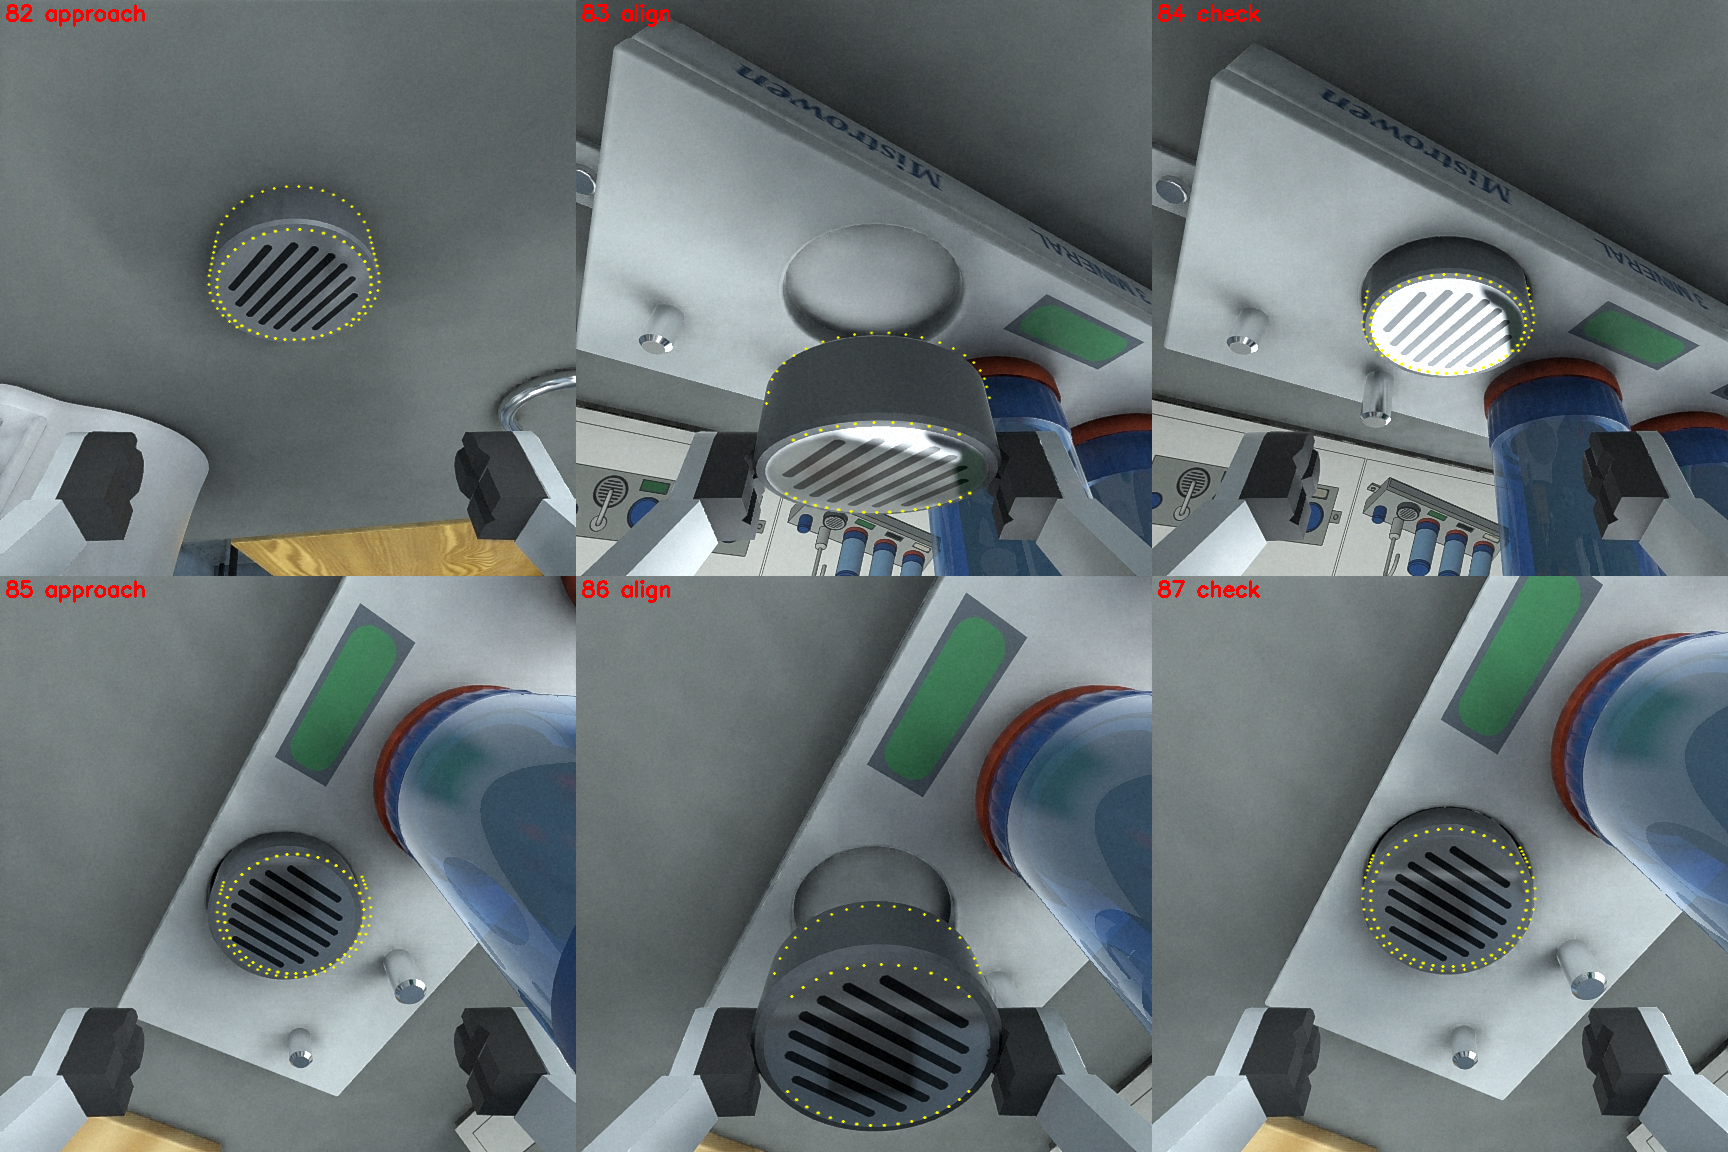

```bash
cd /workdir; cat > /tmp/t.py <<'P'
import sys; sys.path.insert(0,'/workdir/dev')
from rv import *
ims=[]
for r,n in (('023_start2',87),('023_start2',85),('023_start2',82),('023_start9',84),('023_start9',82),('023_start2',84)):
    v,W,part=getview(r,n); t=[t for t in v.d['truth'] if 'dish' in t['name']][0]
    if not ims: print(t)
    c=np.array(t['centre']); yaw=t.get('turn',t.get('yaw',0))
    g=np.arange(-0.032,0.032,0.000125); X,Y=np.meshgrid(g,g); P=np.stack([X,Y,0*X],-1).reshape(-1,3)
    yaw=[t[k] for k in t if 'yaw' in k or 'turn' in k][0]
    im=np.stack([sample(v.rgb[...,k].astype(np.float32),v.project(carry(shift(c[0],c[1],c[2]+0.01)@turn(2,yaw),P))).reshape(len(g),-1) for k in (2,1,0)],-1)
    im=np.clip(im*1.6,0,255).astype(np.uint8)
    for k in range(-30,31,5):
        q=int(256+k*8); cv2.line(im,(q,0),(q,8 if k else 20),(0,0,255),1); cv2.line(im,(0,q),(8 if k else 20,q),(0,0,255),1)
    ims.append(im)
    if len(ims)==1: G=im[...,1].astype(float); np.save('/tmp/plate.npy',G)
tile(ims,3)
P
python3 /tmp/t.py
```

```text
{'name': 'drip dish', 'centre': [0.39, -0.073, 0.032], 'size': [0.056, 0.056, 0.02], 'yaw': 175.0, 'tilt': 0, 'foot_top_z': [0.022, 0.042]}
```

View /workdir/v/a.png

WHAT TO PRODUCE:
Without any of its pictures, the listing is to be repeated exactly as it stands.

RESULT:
```bash
cd /workdir; cat > /tmp/t.py <<'P'
import sys; sys.path.insert(0,'/workdir/dev')
from rv import *
ims=[]
for r,n in (('023_start2',87),('023_start2',85),('023_start2',82),('023_start9',84),('023_start9',82),('023_start2',84)):
    v,W,part=getview(r,n); t=[t for t in v.d['truth'] if 'dish' in t['name']][0]
    if not ims: print(t)
    c=np.array(t['centre']); yaw=t.get('turn',t.get('yaw',0))
    g=np.arange(-0.032,0.032,0.000125); X,Y=np.meshgrid(g,g); P=np.stack([X,Y,0*X],-1).reshape(-1,3)
    yaw=[t[k] for k in t if 'yaw' in k or 'turn' in k][0]
    im=np.stack([sample(v.rgb[...,k].astype(np.float32),v.project(carry(shift(c[0],c[1],c[2]+0.01)@turn(2,yaw),P))).reshape(len(g),-1) for k in (2,1,0)],-1)
    im=np.clip(im*1.6,0,255).astype(np.uint8)
    for k in range(-30,31,5):
        q=int(256+k*8); cv2.line(im,(q,0),(q,8 if k else 20),(0,0,255),1); cv2.line(im,(0,q),(8 if k else 20,q),(0,0,255),1)
    ims.append(im)
    if len(ims)==1: G=im[...,1].astype(float); np.save('/tmp/plate.npy',G)
tile(ims,3)
P
python3 /tmp/t.py
```

```text
{'name': 'drip dish', 'centre': [0.39, -0.073, 0.032], 'size': [0.056, 0.056, 0.02], 'yaw': 175.0, 'tilt': 0, 'foot_top_z': [0.022, 0.042]}
```

View /workdir/v/a.png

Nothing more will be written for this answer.